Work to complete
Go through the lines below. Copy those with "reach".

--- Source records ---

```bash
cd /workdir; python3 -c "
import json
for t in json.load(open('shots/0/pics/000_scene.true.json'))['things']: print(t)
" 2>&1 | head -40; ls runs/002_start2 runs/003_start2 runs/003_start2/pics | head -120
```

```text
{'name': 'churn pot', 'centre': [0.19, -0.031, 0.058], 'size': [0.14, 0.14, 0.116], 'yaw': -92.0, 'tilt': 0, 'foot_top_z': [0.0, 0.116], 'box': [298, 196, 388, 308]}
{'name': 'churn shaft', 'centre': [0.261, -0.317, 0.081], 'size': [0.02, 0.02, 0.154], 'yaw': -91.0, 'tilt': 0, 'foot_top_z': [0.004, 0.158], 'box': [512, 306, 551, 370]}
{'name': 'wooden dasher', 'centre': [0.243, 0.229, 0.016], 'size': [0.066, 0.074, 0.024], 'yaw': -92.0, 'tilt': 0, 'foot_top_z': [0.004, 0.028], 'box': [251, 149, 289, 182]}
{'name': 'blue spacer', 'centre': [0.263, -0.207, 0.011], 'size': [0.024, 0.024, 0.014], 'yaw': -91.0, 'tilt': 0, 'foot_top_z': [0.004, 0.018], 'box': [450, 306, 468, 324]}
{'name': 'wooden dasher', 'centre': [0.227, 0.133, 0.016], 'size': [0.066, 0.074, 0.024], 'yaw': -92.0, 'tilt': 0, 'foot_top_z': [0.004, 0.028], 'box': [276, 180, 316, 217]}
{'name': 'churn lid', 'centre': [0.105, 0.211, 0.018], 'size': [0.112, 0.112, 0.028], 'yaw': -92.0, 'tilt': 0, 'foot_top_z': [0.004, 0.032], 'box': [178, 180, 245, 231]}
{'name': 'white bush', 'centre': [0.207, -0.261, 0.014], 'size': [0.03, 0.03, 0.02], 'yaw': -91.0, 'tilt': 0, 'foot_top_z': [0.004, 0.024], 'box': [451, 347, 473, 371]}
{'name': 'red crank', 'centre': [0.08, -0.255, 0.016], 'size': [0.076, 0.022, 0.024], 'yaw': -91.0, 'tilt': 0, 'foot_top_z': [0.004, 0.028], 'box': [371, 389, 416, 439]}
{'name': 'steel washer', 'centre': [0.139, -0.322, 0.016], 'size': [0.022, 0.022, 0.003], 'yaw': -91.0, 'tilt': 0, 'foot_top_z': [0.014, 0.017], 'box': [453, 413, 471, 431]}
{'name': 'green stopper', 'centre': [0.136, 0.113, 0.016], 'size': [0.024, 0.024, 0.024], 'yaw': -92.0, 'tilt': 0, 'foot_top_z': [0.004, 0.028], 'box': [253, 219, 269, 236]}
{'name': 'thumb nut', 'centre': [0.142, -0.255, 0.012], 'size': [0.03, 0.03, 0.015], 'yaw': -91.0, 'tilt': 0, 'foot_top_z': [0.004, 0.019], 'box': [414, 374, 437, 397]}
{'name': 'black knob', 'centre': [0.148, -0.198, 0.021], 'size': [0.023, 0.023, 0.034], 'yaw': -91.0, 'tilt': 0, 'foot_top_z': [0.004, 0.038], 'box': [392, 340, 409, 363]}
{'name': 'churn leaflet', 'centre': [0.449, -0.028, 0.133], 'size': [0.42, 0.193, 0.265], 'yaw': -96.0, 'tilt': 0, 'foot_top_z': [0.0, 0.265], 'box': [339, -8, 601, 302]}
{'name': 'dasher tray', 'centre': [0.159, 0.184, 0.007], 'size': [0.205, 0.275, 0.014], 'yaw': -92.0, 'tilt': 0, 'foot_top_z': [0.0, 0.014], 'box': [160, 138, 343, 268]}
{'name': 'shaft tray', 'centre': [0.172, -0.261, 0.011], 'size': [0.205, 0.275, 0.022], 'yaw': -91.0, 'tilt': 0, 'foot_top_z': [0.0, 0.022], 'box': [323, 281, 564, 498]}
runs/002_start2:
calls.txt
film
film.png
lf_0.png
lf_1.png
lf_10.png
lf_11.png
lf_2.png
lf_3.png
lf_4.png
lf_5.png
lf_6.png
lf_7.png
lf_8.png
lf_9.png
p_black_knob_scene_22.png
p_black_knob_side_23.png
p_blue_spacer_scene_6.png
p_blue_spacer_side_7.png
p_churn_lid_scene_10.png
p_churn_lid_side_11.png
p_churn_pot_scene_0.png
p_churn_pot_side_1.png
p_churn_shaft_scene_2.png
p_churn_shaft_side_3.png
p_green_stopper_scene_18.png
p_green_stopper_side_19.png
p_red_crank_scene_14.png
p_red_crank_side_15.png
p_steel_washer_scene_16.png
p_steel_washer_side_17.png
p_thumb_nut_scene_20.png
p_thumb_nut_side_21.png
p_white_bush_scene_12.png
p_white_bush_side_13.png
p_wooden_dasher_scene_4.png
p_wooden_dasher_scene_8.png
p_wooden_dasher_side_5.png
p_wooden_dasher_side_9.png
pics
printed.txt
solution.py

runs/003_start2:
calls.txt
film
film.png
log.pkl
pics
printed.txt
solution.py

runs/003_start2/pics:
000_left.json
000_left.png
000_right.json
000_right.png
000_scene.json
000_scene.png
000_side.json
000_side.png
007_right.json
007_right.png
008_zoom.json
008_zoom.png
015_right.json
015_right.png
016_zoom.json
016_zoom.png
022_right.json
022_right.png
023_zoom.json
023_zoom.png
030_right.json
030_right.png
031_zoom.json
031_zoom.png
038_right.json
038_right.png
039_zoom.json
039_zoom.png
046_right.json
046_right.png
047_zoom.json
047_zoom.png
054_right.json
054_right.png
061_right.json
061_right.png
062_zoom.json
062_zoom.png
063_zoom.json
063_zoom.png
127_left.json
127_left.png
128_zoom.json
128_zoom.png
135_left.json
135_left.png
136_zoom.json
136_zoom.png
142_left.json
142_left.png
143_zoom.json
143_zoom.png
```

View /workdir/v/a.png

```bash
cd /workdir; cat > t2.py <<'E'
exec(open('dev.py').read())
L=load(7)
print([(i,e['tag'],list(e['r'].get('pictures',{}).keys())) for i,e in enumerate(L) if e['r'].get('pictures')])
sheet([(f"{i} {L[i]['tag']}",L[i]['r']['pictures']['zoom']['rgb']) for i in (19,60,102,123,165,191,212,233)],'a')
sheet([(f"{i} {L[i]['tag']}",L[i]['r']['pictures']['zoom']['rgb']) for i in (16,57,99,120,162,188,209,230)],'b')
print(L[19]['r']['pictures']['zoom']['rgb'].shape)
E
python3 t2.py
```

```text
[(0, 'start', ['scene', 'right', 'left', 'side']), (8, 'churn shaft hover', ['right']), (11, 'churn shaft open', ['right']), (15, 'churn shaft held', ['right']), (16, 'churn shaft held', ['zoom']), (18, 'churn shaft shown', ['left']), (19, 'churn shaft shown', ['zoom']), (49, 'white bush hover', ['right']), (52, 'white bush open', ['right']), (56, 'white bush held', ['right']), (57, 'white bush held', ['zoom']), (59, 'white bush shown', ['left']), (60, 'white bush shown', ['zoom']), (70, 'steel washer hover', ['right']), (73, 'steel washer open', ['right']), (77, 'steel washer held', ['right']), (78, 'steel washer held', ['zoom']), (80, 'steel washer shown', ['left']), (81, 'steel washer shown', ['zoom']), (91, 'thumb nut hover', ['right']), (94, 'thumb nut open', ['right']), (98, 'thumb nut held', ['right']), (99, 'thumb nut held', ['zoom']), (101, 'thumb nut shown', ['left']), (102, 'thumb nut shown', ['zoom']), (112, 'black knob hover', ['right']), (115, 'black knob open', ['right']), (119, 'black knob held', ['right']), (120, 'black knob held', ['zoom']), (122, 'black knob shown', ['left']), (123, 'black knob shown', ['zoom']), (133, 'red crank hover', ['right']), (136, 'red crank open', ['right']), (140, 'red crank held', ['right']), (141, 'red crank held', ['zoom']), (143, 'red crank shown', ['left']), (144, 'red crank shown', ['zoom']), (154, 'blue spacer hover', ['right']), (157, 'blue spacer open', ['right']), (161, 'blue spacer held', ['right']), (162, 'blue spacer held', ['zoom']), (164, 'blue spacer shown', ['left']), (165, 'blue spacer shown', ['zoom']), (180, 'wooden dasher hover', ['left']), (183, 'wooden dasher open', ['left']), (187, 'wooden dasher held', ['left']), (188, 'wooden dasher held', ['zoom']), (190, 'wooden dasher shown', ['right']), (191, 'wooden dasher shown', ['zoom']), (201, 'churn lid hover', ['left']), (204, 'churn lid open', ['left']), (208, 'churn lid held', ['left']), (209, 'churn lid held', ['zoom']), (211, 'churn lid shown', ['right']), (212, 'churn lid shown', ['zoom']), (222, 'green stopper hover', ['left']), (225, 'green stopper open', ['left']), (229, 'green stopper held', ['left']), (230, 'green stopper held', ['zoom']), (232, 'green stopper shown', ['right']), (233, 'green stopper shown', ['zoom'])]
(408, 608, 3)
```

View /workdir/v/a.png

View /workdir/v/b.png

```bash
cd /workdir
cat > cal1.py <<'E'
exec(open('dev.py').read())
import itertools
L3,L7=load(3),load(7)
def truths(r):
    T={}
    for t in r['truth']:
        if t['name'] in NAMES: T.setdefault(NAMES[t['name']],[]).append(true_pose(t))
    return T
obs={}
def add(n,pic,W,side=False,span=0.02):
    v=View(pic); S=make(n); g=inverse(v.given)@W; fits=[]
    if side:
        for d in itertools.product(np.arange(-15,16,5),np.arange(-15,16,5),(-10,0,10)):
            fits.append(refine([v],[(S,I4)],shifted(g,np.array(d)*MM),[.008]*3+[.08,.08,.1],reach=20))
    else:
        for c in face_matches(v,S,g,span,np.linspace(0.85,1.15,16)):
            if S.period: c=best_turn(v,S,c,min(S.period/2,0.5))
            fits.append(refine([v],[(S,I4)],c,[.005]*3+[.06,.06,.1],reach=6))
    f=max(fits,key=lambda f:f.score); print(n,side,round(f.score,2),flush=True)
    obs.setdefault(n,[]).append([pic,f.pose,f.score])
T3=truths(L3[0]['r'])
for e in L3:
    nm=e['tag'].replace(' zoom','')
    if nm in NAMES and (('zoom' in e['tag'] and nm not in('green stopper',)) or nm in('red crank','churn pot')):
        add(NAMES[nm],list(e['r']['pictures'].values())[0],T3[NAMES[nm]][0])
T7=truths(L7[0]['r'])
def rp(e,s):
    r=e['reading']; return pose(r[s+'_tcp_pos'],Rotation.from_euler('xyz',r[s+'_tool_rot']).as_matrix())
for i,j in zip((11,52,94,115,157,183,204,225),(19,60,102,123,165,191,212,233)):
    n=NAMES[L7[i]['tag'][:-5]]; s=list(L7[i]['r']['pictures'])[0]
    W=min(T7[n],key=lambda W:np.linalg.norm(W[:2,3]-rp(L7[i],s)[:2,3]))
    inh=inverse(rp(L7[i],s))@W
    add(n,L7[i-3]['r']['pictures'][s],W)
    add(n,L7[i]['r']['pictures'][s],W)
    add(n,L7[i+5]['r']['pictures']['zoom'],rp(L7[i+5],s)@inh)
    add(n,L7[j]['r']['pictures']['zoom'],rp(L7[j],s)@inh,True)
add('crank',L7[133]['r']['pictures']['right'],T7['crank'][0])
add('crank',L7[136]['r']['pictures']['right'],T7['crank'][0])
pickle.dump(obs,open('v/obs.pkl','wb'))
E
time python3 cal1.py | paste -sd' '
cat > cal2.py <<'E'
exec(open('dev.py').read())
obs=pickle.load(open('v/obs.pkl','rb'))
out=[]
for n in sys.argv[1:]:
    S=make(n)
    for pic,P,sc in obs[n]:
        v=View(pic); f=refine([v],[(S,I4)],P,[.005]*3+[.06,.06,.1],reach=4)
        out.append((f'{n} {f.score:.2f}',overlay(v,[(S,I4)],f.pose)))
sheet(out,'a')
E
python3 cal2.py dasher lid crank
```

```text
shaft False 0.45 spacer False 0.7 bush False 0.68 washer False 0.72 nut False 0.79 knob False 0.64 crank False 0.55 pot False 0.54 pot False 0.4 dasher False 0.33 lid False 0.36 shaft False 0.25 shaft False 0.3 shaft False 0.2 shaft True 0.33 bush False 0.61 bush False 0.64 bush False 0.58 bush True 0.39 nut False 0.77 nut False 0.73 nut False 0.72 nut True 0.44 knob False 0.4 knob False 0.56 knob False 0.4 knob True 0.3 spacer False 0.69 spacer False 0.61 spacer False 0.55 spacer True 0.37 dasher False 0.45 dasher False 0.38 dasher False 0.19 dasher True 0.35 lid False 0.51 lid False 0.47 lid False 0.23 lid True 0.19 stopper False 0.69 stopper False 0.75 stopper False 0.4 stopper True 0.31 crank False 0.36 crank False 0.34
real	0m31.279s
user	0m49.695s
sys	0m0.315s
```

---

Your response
            fits.append(refine([v],[(S,I4)],shifted(g,np.array(d)*MM),[.008]*3+[.08,.08,.1],reach=20))
            fits.append(refine([v],[(S,I4)],c,[.005]*3+[.06,.06,.1],reach=6))
        v=View(pic); f=refine([v],[(S,I4)],P,[.005]*3+[.06,.06,.1],reach=4)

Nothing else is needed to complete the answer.